How to Stay Focused: Some practical tips


There are several distractions in the world. This would be a good day for you to focus. Focus on your needs, as well as, the needs of others.

Keep the needs of yourself and the needs of the self in balance. You will notice that you and others have this need to keep life in balance.

As a Project Manager, stay focused on your tasks and objectives is very important. So what are some of the things we can do to minimise such interruptions and distractions? Below, you will see several tips about how to stay focused. Enjoy!

  1. Write out a daily task list and plan your day. There’s nothing like a task list sitting next to you to keep you focused. When you have a list of the things you need to accomplish in a day, having that close to you constantly reminding you of what needs to be done is a great way of keeping on track.
  2. Try to allocate time slots colleagues can interrupt you. In a busy work place, people are moving and talking all the time. If you play a role in a team where others need to interact with you, try allocating a time slot they can interrupt you. Instead of having people stop by your desk every 10 mins and asking you questions, let them know of a time in the day, say between 2-4pm you can be interrupted. At all other times, you can really get some work done.
  3. Setup some filters in your email. If you spend a lot of your time communicating and planning in front of your computer, chances are you deal with emails on a frequent basis. Setting up filters in your email client can be a great way of sorting out what’s important and urgent from personal stuff which can wait. Instead of dealing with a single Inbox with hundreds of unread email, you only need to deal with smaller folders categorised by project, priority and context.
  4. Do not check personal email in a period of the day. Checking personal emails can be very distracting even with filters setup. This is especially true when your friends send you links to interesting articles, jokes or videos on YouTube. If you’re not careful, you can get side tracked for hours. Instead of checking your personal email as soon as you get in, try starting work straight away. This will build up some momentum as you ease into your work day. You should check your personal email only after you have a few tasks completed or underway. Also, if you don’t want to perpetuate a particular distracting email thread, just don’t reply to it until after work.
  5. Turn off your IM software. If you use any kind of Instant Messenger, when you don’t want to be disturbed, make use of the status and set yourself as being away or busy. Your friends and colleagues will honour that. They can either send you an email or look you up later when you aren’t as busy. If this software is not important to your job, just turn it off!
  6. Use the headphones but leave the music off. Some people prefer to have absolute silence when working. I think that also depends on what kind of work you are doing. If you’re doing some serious planning or something computational, having music blasting in your ears may not be the best thing for keeping focused. Try using headphones or ear plugs to block out the background noise but leave the music off.
  7. Find the best time to do repetitive and boring tasks. No matter how much you try to avoid it, you’re going to have to face doing things which are either repetitive or boring. For these tasks, I find it is best to choose a time in the day to work on them. For example, I’m more alert at the start of the day, so it’s better to work on things which require brain power early.
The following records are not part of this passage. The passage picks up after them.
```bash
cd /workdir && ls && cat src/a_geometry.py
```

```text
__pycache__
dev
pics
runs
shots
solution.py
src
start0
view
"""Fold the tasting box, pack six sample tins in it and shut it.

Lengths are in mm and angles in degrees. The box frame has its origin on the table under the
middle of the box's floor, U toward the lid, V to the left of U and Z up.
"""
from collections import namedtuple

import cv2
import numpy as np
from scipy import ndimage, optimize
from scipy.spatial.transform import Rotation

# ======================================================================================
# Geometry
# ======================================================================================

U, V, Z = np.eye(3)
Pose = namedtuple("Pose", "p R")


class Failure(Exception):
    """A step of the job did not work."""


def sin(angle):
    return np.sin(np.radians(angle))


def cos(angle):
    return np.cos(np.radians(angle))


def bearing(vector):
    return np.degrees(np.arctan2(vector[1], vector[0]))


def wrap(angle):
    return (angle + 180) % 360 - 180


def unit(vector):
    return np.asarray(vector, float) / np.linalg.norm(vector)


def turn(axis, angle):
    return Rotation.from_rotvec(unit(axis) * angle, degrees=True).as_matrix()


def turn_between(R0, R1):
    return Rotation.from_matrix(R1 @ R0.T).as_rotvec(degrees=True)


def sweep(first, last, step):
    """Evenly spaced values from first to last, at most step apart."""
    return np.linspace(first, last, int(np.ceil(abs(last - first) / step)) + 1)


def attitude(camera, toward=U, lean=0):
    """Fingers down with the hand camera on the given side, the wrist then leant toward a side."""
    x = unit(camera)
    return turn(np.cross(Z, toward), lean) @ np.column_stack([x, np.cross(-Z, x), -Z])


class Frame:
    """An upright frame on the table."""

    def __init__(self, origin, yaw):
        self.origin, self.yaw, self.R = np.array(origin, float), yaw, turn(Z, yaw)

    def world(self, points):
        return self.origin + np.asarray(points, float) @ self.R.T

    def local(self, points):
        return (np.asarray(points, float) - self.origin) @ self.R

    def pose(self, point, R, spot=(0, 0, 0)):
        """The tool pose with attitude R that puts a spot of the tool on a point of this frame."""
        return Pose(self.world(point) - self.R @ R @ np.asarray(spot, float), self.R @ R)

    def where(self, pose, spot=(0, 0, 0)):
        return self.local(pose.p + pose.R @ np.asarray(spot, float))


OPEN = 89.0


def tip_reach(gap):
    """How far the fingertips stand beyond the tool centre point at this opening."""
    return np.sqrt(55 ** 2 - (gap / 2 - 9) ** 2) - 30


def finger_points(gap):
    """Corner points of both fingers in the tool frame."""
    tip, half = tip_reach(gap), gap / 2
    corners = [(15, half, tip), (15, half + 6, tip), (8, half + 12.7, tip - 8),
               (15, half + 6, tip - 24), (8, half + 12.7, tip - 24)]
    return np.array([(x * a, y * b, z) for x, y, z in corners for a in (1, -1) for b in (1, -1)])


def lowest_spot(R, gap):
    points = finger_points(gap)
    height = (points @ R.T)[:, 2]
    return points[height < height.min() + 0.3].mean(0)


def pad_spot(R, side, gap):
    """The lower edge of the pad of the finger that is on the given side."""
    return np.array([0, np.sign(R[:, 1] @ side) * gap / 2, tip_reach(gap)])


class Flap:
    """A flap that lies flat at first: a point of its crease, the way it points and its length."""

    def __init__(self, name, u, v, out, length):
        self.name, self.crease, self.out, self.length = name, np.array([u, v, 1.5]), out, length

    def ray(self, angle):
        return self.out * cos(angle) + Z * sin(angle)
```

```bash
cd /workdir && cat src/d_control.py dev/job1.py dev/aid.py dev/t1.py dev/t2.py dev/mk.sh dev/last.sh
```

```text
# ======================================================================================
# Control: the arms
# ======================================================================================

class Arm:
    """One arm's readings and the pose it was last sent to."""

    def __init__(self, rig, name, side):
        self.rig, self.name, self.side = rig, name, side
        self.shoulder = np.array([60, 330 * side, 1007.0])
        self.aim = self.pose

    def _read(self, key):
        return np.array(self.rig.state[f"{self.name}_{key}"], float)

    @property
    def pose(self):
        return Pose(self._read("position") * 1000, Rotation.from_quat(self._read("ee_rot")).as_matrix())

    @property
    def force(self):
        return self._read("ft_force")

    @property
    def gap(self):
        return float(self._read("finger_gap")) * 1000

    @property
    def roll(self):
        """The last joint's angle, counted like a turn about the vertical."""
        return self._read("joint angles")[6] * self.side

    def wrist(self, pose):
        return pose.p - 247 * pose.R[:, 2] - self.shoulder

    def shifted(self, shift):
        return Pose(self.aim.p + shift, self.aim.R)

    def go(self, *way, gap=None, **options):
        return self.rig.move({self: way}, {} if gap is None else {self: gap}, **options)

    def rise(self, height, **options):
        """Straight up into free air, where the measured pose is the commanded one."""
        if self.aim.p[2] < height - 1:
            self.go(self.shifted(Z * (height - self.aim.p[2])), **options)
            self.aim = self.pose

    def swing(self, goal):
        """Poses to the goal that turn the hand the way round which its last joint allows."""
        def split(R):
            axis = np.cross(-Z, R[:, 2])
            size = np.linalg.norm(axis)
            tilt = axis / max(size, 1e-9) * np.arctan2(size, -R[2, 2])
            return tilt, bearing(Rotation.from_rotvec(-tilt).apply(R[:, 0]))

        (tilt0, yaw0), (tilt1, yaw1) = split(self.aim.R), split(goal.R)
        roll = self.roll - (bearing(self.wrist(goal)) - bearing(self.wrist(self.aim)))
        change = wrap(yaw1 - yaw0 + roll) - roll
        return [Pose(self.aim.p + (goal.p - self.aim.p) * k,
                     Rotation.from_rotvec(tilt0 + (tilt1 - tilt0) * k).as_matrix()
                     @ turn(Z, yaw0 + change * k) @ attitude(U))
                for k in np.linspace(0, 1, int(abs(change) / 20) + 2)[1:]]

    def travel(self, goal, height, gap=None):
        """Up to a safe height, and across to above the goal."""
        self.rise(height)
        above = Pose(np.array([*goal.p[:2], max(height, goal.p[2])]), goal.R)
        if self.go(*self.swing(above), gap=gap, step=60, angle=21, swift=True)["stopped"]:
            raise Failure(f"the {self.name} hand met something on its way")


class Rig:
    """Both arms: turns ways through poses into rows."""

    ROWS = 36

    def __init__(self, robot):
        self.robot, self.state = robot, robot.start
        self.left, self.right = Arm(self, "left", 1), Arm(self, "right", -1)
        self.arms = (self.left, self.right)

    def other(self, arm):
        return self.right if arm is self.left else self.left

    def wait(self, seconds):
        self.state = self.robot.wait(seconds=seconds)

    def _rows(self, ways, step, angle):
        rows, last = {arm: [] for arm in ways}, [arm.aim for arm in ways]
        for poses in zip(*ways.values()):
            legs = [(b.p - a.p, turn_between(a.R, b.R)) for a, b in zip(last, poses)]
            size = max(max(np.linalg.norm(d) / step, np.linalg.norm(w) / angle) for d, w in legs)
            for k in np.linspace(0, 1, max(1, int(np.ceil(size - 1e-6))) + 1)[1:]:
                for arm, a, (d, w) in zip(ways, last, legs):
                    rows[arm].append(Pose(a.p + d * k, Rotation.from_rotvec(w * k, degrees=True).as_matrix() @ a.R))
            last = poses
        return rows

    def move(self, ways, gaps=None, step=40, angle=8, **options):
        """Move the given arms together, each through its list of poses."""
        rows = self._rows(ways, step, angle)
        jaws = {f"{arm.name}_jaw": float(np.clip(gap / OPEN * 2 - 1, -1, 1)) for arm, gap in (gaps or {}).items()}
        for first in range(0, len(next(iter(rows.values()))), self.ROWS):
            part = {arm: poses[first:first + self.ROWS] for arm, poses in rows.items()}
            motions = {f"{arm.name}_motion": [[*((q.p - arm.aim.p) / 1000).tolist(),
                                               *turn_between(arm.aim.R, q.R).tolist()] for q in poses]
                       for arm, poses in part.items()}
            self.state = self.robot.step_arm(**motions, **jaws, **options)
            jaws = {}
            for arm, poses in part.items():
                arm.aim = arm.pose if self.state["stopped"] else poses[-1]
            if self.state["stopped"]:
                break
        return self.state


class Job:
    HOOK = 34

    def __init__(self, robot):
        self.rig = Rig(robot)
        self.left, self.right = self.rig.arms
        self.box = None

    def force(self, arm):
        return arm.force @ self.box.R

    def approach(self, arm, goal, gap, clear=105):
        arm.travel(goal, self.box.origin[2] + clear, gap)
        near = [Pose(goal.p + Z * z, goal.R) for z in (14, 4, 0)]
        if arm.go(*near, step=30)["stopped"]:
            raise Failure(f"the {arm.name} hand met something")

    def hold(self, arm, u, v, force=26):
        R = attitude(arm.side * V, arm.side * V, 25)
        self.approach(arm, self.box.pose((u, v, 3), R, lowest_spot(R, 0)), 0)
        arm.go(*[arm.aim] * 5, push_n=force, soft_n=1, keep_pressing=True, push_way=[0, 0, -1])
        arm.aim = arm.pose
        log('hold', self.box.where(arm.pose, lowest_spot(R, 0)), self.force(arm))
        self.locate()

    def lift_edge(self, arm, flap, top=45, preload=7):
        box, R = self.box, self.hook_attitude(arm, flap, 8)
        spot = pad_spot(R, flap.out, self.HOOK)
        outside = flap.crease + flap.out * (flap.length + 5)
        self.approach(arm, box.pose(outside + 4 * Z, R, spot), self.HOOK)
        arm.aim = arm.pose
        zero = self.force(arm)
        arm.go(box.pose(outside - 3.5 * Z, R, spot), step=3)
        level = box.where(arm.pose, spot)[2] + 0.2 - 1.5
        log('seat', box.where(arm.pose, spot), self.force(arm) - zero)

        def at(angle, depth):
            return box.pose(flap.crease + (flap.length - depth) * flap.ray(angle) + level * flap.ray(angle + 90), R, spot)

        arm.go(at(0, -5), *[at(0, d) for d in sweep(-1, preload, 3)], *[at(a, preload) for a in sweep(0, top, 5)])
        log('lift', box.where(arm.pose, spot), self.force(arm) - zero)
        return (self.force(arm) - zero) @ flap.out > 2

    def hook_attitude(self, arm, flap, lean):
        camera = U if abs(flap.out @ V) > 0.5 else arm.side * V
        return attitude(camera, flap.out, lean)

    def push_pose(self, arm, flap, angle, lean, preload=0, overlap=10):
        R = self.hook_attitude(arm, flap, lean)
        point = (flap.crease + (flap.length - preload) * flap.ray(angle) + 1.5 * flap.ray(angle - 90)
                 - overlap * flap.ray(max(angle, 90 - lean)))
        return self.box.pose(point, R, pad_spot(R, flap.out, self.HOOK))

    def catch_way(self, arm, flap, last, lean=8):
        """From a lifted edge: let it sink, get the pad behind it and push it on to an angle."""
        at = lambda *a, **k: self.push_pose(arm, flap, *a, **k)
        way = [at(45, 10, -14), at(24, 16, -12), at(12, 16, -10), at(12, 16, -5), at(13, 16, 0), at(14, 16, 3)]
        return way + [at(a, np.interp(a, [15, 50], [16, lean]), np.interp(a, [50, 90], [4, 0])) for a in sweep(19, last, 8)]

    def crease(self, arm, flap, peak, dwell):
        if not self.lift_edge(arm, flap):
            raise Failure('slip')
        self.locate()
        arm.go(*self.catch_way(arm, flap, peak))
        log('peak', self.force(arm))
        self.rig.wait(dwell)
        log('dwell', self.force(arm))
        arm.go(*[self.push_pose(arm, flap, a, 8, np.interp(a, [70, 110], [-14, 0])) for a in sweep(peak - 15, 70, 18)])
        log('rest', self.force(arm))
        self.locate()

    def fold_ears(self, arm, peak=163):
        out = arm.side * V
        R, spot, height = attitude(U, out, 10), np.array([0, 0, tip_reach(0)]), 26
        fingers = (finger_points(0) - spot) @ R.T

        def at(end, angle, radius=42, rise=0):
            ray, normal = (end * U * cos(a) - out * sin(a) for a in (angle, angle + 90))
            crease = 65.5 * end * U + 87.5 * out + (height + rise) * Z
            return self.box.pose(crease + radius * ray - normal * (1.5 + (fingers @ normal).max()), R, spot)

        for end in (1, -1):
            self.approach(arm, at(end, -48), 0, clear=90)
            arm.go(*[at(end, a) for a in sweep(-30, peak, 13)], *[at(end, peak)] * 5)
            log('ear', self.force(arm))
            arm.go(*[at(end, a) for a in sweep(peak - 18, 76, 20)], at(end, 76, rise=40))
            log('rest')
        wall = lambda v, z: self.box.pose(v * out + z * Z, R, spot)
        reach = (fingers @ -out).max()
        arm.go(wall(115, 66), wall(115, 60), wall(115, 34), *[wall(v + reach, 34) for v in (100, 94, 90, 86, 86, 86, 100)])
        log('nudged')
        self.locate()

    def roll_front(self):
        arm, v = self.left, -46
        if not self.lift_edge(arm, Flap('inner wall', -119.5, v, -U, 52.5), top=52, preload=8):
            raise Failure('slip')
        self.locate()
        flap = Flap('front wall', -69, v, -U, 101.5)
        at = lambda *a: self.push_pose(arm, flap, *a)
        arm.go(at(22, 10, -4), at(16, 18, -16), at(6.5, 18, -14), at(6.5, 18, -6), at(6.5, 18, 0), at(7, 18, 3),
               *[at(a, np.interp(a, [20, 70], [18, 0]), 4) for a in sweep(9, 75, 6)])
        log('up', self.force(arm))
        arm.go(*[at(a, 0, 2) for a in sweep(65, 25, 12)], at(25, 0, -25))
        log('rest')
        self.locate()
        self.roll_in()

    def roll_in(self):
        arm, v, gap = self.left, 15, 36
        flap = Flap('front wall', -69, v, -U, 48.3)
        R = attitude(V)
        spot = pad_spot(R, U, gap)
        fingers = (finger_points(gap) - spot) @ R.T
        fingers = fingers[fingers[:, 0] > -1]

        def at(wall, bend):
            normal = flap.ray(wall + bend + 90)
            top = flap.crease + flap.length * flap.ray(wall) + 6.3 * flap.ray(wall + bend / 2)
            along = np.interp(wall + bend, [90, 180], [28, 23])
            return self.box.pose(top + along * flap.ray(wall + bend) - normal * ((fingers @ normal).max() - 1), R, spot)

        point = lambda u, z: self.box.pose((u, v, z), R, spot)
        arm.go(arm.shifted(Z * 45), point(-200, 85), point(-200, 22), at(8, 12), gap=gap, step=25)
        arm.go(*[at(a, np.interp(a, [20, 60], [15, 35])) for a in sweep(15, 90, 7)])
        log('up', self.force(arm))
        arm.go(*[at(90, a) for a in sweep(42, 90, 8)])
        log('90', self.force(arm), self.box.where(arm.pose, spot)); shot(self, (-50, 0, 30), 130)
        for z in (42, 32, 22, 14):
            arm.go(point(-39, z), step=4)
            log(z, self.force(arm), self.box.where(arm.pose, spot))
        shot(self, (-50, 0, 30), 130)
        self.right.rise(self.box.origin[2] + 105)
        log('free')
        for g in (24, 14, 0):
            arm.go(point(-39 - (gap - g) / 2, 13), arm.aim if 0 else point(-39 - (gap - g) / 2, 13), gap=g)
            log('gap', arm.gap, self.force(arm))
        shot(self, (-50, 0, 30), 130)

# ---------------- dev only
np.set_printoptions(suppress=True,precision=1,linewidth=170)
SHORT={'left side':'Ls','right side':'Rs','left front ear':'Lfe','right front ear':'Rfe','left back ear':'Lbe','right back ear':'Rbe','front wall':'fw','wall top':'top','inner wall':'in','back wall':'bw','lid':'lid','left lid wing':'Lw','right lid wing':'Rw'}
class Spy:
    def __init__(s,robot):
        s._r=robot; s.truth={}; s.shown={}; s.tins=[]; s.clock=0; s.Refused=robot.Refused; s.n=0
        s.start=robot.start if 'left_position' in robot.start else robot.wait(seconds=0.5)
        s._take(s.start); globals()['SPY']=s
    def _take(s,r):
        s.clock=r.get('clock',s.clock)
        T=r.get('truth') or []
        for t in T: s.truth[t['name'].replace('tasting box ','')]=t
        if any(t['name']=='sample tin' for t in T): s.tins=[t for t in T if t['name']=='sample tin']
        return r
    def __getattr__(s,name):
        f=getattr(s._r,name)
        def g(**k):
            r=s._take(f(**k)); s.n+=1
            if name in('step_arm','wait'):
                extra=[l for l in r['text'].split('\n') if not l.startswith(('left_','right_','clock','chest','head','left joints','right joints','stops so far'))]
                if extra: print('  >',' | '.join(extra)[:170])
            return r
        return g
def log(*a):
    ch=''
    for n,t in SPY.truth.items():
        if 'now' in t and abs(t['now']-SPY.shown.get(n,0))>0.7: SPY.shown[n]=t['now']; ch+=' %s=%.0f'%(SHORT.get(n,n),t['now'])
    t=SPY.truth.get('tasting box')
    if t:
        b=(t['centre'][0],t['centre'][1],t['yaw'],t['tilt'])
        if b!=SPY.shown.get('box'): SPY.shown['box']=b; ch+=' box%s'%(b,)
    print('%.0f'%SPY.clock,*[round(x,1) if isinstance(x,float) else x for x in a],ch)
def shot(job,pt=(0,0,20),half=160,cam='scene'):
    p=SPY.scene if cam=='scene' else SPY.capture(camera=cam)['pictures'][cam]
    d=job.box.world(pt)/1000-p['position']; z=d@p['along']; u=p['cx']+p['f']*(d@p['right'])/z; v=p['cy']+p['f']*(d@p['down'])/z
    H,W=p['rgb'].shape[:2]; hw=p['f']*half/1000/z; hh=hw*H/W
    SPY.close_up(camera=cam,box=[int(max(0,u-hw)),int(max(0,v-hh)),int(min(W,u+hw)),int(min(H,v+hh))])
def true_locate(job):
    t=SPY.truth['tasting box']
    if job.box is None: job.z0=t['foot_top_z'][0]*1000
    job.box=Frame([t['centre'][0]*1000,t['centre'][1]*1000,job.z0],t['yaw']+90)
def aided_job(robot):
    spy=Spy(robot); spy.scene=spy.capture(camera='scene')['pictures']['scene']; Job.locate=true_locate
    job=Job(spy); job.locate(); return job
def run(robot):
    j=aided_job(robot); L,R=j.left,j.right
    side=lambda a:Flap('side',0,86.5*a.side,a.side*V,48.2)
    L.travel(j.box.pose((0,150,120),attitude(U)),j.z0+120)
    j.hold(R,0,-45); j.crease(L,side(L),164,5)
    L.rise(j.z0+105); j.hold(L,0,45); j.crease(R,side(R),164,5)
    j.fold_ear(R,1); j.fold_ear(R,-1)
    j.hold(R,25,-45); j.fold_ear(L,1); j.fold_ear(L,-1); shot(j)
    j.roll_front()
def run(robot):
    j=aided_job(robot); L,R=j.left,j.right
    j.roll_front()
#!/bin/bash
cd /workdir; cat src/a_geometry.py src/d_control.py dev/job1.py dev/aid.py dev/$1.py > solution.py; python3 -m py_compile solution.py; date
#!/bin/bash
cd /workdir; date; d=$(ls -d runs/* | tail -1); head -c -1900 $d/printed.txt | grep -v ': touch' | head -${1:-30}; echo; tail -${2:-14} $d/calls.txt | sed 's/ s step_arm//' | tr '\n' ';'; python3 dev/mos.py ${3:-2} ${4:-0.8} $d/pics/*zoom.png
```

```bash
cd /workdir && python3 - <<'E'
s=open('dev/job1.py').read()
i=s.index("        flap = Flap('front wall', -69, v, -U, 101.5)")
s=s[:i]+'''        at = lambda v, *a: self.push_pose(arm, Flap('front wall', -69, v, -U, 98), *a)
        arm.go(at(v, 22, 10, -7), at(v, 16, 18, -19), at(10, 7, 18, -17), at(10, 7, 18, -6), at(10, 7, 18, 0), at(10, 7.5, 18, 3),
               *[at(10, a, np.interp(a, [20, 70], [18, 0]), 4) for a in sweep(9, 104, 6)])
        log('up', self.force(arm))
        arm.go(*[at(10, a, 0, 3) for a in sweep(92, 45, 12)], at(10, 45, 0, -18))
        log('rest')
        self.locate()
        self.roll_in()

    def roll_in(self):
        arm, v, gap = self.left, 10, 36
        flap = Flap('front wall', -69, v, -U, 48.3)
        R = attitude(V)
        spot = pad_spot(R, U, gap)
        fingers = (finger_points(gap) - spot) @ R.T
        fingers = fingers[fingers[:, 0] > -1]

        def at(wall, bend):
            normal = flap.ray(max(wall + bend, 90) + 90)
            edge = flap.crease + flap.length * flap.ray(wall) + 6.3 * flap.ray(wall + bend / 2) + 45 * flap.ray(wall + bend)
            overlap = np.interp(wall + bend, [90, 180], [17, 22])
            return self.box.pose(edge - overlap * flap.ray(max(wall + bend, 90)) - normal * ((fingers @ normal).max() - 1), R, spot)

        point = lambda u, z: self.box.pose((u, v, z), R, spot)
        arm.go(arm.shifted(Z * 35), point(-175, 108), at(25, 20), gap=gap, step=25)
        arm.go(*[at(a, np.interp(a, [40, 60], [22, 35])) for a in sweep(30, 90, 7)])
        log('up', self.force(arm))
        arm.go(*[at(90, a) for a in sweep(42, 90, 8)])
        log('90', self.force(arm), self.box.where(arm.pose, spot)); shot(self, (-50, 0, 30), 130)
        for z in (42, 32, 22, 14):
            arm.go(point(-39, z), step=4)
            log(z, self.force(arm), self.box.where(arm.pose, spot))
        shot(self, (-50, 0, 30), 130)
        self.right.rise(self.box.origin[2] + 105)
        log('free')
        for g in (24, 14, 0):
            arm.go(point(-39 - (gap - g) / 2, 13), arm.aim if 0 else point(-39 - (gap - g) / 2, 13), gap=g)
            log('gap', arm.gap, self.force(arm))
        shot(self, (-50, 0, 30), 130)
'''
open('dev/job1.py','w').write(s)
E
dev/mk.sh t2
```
Working on boring tasks that can be done via auto-pilot are better left towards the end of the day when I’m usually tired.
  8. Don’t make long personal calls. Most of us have a good separation between our working and personal lives (or a least try to). I think we can all agree we should avoid having work intrude on our personal time as much as possible. The reverse of this also applies. Try limiting the time you spend doing personal things during work as they can be distracting and draining on your motivation. For example, you do not really want to be thinking about your weekend away with your spouse when you really need to get things done.
  9. Clean up your desk. Some of you may have desks which can only be described as ordered chaos. That’s not necessarily a bad thing as long as you can find what you need without too much digging around. However, if you can’t, I suggest cleaning up your desk. That doesn’t mean having an empty desk, it just means having neat stacks of paper, all filed in the correct location. It also helps tremendously having all the things you need easily within arms reach. For example, if you need a place to write, having your pen and notepad close by and easily accessible is incredibly useful.
  10. Get the best chair you can buy. If you sit for long hours at your desk and I’m sure some of you do, you might find it helpful to get a good chair. I find it’s pretty hard to stay focused when my neck and back are sore because I have a bad setup at my desk. A good chair can eliminate this, allowing you to work for long stretches without breaks and physical distractions.
  11. Close all programs you’re not using. Try to keep only the applications you need open. Close everything else. For example, if you have already located a file and no longer need a particular Explorer or Finder instance open, close it. There’s no reason to leave it around at all.
  12. Limit time on Twitter, Facebook, Orkut, Digg, news sites and blogs. I don’t think I need to say too much about this. There are so many sites on the Internet worth looking at, including this blog. Twitter, Facebook, Orkut, Digg, news and blogs are great from an interest perspective, but they can really take you away from the work you should be working on. Try to limit going to these sites during the working day. If you really have to, try doing it during your lunch time. No, you don’t need to have your finger on the pulse every single minute of the day…
  13. Having well defined goals. I can’t stress the importance of this too much. Having goals which are well defined along good guidelines is key. I’ve found writing my goals down really helps. Whenever I get distracted, I read my goals and I’m reminded of what I am trying to do and why.
  14. Prioritising constantly. To figure out which task I should be working on, I prioritise constantly. Some tasks are more important than others. Some tasks are moreurgent than others. I’ve found that working on urgent tasks followed by tasks which have the greatest impact to work well for me – urgent tasks allow me to get things done on time and important tasks allow me to maximise the benefits I receive.
  15. Planning ahead without fail. Concentrating on the remaining effort can help reinforce commitment. Some might think they’ll get discouraged, however I haven’t found this to be the case because my tasks are bite sized and easy to finish. I’ve found it really helps to look at my goals and task lists periodically, so I can assess how much time it’ll take to do something and determine the best time to sit down and work on it.
  16. Keeping the results clear in mind. Instead of concentrating too much on the task at hand, sometimes I put some attention on the feelings I ultimately wish to experience. By focusing on the results, it is easier for me to maintain my motivation especially when working on things that I am not by nature motivated by.
  17. Change your mindset and make work fun. For me, I find it difficult to stay focused on doing things I’m not by nature interested in doing. In most cases, there’s probably nothing I can do about it. However, be mindful of the fact that your perception of work is something you can control. For my last tip here, I suggest you try changing your mindset or turning work into a game. An unfocused mind, is an unchallenged mind. So make things fun!
  18. Make sure to read this article at Nicholas Bate.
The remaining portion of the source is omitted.